Bowen and other leaders within the PSC posted an open letter to $7K or Strike asking the movement not to misrepresent the larger union, as union members were beginning to get confused about whether the movement was an official PSC campaign.

Bowen told the Eagle that $7K or Strike has used Bowen’s image to promote the movement and made signs that are similar to official union signs with their own slogans, among other activities that PSC leadership says are not backed by the union.

In their letter, PSC leadership wrote that if they needed to consider a strike, they would make a decision by putting the proposal before the entire union. Bowen stood by this position in her interview with the Eagle.

“Yes we are prepared to do that if we need to,” she said about considering a strike authorization vote. “But this contract is about everyone. It's not a one-issue contract. It has one very difficult and transformative issue. And that's adjunct pay.”

"We have been negotiating in good faith and that process is ongoing,” a spokesperson for CUNY commented to the Eagle for this story.

Bowen mentioned that during negotiations for the PSC’s previous contract in 2016, union leadership ran a strike-authorization vote campaign with 92 percent of the membership voting “yes” before they received a new contract.

The perils of a potential strike

Preparing for a strike is hard for any worker, but it’s especially tricky for public employees.

New York’s Public Employees’ Fair Employment Act, commonly known as the Taylor Law, prohibits public employee unions from striking and can result in major penalties, including imprisonment for the union president.
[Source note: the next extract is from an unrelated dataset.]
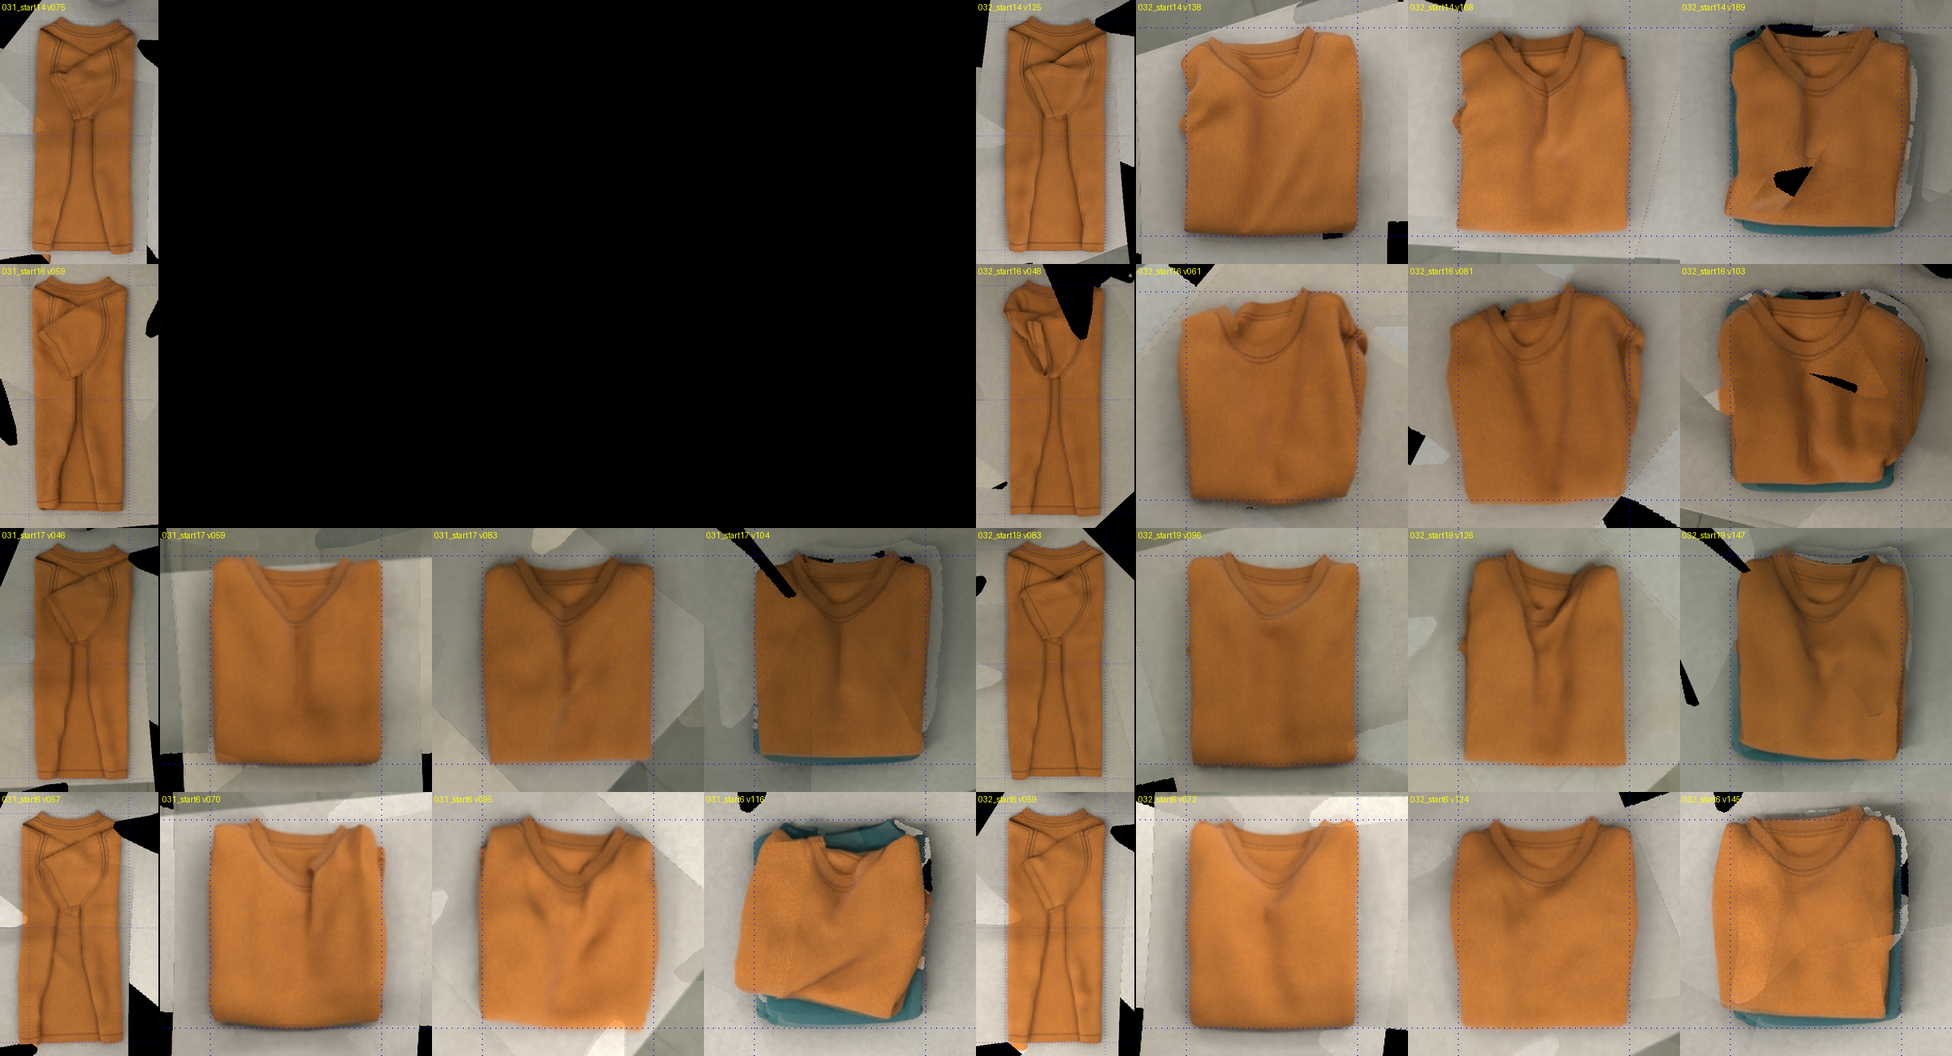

Many rank-and-file union members say they are hesitant to believe in the $7K or Strike movement. Young-Min Seo, an adjunct at LaGuardia Community College who worked on the 2016 strike authorization vote campaign, said he has reservations about the movement, especially when it was so difficult to make the first campaign happen.

A demonstrator marches in the Baruch College plaza.

A demonstrator marches in the Baruch College plaza.

“I think it’s a bit too early to start saying strike,” he said, though he supports activism. He himself has been very active in the union, even getting arrested twice during union actions.

While the PSC does not support the $7K or Strike movement, it is difficult to deny that the movement is bringing energy to the conversation, said Carly Smith, an adjunct who represents CUNY’s roughly 12,000 adjuncts on the PSC’s contract bargaining team.

“This is undoubtedly so: there is a lot of really powerful rank-and-file organizing going on and some real anger at our working conditions,” Smith said. “People are desperate. We are feeling the crisis every single day.”

No matter their position on a strike vote, professors who spoke with the Eagle said that the lack of pay for adjuncts ultimately impacts the education of the 274,000 students enrolled in CUNY. About 42 percent of the students come from households that earn less than $20,000, according to CUNY enrollment data.

“We're only at CUNY because of the students, because we believe in the students. We've chosen to be at CUNY for that reason,” Bowen said.

When professors have non-competitive salaries, the whole campus suffers and adjuncts have to rush from the classroom to their second job, like babysitting, she said.

“That is hurting students,” she said.